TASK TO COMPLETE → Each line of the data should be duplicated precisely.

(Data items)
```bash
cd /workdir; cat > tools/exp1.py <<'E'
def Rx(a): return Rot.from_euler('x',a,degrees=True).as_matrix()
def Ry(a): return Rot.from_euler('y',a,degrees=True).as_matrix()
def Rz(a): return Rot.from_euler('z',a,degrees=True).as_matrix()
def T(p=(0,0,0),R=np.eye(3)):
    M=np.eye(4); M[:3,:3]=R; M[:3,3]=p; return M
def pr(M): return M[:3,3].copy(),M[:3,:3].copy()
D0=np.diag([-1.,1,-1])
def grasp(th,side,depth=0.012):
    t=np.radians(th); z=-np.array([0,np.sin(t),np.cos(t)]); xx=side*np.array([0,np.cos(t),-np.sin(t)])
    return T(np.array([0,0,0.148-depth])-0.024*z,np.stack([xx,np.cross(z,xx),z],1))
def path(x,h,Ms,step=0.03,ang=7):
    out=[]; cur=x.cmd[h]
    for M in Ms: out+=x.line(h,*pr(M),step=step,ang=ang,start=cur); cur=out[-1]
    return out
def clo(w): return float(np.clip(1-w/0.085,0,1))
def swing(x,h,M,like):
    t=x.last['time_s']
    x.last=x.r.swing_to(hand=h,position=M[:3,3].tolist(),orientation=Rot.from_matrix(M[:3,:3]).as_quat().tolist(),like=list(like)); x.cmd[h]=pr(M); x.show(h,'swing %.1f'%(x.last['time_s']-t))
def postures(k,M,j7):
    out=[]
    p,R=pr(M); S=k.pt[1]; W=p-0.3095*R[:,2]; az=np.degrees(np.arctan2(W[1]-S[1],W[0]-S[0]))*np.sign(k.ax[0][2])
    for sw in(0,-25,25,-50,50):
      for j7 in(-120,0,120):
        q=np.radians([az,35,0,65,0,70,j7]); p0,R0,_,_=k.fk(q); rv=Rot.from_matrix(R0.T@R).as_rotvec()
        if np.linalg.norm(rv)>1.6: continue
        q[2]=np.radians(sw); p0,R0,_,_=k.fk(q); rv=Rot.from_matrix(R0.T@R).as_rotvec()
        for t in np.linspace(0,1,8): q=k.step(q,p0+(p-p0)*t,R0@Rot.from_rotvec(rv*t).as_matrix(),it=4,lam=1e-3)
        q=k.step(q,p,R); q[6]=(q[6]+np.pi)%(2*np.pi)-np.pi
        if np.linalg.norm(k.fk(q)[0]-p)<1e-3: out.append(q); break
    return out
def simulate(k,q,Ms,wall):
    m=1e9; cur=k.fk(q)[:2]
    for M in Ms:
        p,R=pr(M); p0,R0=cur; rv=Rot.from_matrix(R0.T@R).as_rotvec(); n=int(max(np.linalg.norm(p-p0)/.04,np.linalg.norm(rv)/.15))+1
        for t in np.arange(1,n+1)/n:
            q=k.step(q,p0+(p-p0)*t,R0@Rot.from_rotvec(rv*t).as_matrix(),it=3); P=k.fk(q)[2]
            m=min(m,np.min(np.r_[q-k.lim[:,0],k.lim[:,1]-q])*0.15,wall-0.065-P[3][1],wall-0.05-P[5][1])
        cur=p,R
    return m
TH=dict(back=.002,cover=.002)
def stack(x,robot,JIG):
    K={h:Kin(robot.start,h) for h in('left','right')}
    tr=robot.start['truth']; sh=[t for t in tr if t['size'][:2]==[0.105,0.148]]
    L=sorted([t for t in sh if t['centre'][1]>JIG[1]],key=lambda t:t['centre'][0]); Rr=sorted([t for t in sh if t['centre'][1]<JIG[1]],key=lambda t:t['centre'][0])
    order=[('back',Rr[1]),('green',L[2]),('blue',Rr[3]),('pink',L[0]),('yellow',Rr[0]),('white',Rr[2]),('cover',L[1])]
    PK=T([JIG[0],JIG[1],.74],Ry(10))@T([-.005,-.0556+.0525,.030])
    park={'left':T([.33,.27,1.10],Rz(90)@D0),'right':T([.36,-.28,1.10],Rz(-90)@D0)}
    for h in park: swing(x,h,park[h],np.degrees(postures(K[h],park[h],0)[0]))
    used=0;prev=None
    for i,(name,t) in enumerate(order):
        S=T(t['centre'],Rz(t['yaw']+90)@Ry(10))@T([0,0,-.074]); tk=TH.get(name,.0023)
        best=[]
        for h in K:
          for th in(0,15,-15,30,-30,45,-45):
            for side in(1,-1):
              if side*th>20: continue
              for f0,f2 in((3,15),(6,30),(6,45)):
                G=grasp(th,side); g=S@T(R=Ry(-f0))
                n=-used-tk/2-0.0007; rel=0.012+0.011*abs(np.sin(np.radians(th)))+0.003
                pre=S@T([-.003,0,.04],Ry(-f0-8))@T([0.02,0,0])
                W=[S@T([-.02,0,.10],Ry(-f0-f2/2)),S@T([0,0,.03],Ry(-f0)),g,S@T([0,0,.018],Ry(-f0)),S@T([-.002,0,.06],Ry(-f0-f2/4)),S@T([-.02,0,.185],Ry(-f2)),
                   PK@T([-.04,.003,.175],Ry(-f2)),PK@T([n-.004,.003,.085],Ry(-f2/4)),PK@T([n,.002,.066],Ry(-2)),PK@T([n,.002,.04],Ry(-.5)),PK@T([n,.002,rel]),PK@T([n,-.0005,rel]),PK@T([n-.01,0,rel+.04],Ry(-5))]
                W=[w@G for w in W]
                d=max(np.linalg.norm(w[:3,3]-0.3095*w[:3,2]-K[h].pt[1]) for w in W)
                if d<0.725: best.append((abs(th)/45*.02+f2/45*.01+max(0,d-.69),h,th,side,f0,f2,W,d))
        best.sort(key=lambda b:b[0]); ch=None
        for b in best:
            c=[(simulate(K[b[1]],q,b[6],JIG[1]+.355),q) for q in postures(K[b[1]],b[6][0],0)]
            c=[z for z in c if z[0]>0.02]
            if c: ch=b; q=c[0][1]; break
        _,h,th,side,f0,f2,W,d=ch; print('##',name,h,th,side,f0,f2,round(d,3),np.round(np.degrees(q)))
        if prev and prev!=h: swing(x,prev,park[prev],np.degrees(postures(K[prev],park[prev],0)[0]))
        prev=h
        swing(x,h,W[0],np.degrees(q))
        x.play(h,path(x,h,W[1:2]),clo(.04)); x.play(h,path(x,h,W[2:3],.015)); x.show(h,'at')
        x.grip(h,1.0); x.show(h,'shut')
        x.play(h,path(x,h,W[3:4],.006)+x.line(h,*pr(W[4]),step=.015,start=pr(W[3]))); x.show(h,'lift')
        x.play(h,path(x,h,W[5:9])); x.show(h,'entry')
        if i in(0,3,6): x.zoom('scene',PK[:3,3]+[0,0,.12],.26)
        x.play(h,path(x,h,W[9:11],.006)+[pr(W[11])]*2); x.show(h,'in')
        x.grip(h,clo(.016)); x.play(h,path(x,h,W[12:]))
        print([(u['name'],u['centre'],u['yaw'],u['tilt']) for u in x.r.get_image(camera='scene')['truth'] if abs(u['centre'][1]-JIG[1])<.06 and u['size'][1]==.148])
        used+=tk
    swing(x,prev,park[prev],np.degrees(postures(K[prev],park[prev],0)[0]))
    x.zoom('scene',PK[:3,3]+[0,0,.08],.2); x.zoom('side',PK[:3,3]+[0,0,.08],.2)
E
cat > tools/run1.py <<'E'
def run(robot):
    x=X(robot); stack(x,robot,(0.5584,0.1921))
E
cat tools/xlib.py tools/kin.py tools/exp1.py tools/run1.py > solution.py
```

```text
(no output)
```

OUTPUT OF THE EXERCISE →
```bash
cd /workdir; cat > tools/exp1.py <<'E'
def Rx(a): return Rot.from_euler('x',a,degrees=True).as_matrix()
def Ry(a): return Rot.from_euler('y',a,degrees=True).as_matrix()
def Rz(a): return Rot.from_euler('z',a,degrees=True).as_matrix()
def T(p=(0,0,0),R=np.eye(3)):
    M=np.eye(4); M[:3,:3]=R; M[:3,3]=p; return M
def pr(M): return M[:3,3].copy(),M[:3,:3].copy()
D0=np.diag([-1.,1,-1])
def grasp(th,side,depth=0.012):
    t=np.radians(th); z=-np.array([0,np.sin(t),np.cos(t)]); xx=side*np.array([0,np.cos(t),-np.sin(t)])
    return T(np.array([0,0,0.148-depth])-0.024*z,np.stack([xx,np.cross(z,xx),z],1))
def path(x,h,Ms,step=0.03,ang=7):
    out=[]; cur=x.cmd[h]
    for M in Ms: out+=x.line(h,*pr(M),step=step,ang=ang,start=cur); cur=out[-1]
    return out
def clo(w): return float(np.clip(1-w/0.085,0,1))
def swing(x,h,M,like):
    t=x.last['time_s']
    x.last=x.r.swing_to(hand=h,position=M[:3,3].tolist(),orientation=Rot.from_matrix(M[:3,:3]).as_quat().tolist(),like=list(like)); x.cmd[h]=pr(M); x.show(h,'swing %.1f'%(x.last['time_s']-t))
def postures(k,M,j7):
    out=[]
    p,R=pr(M); S=k.pt[1]; W=p-0.3095*R[:,2]; az=np.degrees(np.arctan2(W[1]-S[1],W[0]-S[0]))*np.sign(k.ax[0][2])
    for sw in(0,-25,25,-50,50):
      for j7 in(-120,0,120):
        q=np.radians([az,35,0,65,0,70,j7]); p0,R0,_,_=k.fk(q); rv=Rot.from_matrix(R0.T@R).as_rotvec()
        if np.linalg.norm(rv)>1.6: continue
        q[2]=np.radians(sw); p0,R0,_,_=k.fk(q); rv=Rot.from_matrix(R0.T@R).as_rotvec()
        for t in np.linspace(0,1,8): q=k.step(q,p0+(p-p0)*t,R0@Rot.from_rotvec(rv*t).as_matrix(),it=4,lam=1e-3)
        q=k.step(q,p,R); q[6]=(q[6]+np.pi)%(2*np.pi)-np.pi
        if np.linalg.norm(k.fk(q)[0]-p)<1e-3: out.append(q); break
    return out
def simulate(k,q,Ms,wall):
    m=1e9; cur=k.fk(q)[:2]
    for M in Ms:
        p,R=pr(M); p0,R0=cur; rv=Rot.from_matrix(R0.T@R).as_rotvec(); n=int(max(np.linalg.norm(p-p0)/.04,np.linalg.norm(rv)/.15))+1
        for t in np.arange(1,n+1)/n:
            q=k.step(q,p0+(p-p0)*t,R0@Rot.from_rotvec(rv*t).as_matrix(),it=3); P=k.fk(q)[2]
            m=min(m,np.min(np.r_[q-k.lim[:,0],k.lim[:,1]-q])*0.15,wall-0.065-P[3][1],wall-0.05-P[5][1])
        cur=p,R
    return m
TH=dict(back=.002,cover=.002)
def stack(x,robot,JIG):
    K={h:Kin(robot.start,h) for h in('left','right')}
    tr=robot.start['truth']; sh=[t for t in tr if t['size'][:2]==[0.105,0.148]]
    L=sorted([t for t in sh if t['centre'][1]>JIG[1]],key=lambda t:t['centre'][0]); Rr=sorted([t for t in sh if t['centre'][1]<JIG[1]],key=lambda t:t['centre'][0])
    order=[('back',Rr[1]),('green',L[2]),('blue',Rr[3]),('pink',L[0]),('yellow',Rr[0]),('white',Rr[2]),('cover',L[1])]
    PK=T([JIG[0],JIG[1],.74],Ry(10))@T([-.005,-.0556+.0525,.030])
    park={'left':T([.33,.27,1.10],Rz(90)@D0),'right':T([.36,-.28,1.10],Rz(-90)@D0)}
    for h in park: swing(x,h,park[h],np.degrees(postures(K[h],park[h],0)[0]))
    used=0;prev=None
    for i,(name,t) in enumerate(order):
        S=T(t['centre'],Rz(t['yaw']+90)@Ry(10))@T([0,0,-.074]); tk=TH.get(name,.0023)
        best=[]
        for h in K:
          for th in(0,15,-15,30,-30,45,-45):
            for side in(1,-1):
              if side*th>20: continue
              for f0,f2 in((3,15),(6,30),(6,45)):
                G=grasp(th,side); g=S@T(R=Ry(-f0))
                n=-used-tk/2-0.0007; rel=0.012+0.011*abs(np.sin(np.radians(th)))+0.003
                pre=S@T([-.003,0,.04],Ry(-f0-8))@T([0.02,0,0])
                W=[S@T([-.02,0,.10],Ry(-f0-f2/2)),S@T([0,0,.03],Ry(-f0)),g,S@T([0,0,.018],Ry(-f0)),S@T([-.002,0,.06],Ry(-f0-f2/4)),S@T([-.02,0,.185],Ry(-f2)),
                   PK@T([-.04,.003,.175],Ry(-f2)),PK@T([n-.004,.003,.085],Ry(-f2/4)),PK@T([n,.002,.066],Ry(-2)),PK@T([n,.002,.04],Ry(-.5)),PK@T([n,.002,rel]),PK@T([n,-.0005,rel]),PK@T([n-.01,0,rel+.04],Ry(-5))]
                W=[w@G for w in W]
                d=max(np.linalg.norm(w[:3,3]-0.3095*w[:3,2]-K[h].pt[1]) for w in W)
                if d<0.725: best.append((abs(th)/45*.02+f2/45*.01+max(0,d-.69),h,th,side,f0,f2,W,d))
        best.sort(key=lambda b:b[0]); ch=None
        for b in best:
            c=[(simulate(K[b[1]],q,b[6],JIG[1]+.355),q) for q in postures(K[b[1]],b[6][0],0)]
            c=[z for z in c if z[0]>0.02]
            if c: ch=b; q=c[0][1]; break
        _,h,th,side,f0,f2,W,d=ch; print('##',name,h,th,side,f0,f2,round(d,3),np.round(np.degrees(q)))
        if prev and prev!=h: swing(x,prev,park[prev],np.degrees(postures(K[prev],park[prev],0)[0]))
        prev=h
        swing(x,h,W[0],np.degrees(q))
        x.play(h,path(x,h,W[1:2]),clo(.04)); x.play(h,path(x,h,W[2:3],.015)); x.show(h,'at')
        x.grip(h,1.0); x.show(h,'shut')
        x.play(h,path(x,h,W[3:4],.006)+x.line(h,*pr(W[4]),step=.015,start=pr(W[3]))); x.show(h,'lift')
        x.play(h,path(x,h,W[5:9])); x.show(h,'entry')
        if i in(0,3,6): x.zoom('scene',PK[:3,3]+[0,0,.12],.26)
        x.play(h,path(x,h,W[9:11],.006)+[pr(W[11])]*2); x.show(h,'in')
        x.grip(h,clo(.016)); x.play(h,path(x,h,W[12:]))
        print([(u['name'],u['centre'],u['yaw'],u['tilt']) for u in x.r.get_image(camera='scene')['truth'] if abs(u['centre'][1]-JIG[1])<.06 and u['size'][1]==.148])
        used+=tk
    swing(x,prev,park[prev],np.degrees(postures(K[prev],park[prev],0)[0]))
    x.zoom('scene',PK[:3,3]+[0,0,.08],.2); x.zoom('side',PK[:3,3]+[0,0,.08],.2)
E
cat > tools/run1.py <<'E'
def run(robot):
    x=X(robot); stack(x,robot,(0.5584,0.1921))
E
cat tools/xlib.py tools/kin.py tools/exp1.py tools/run1.py > solution.py
```

```text
(no output)
```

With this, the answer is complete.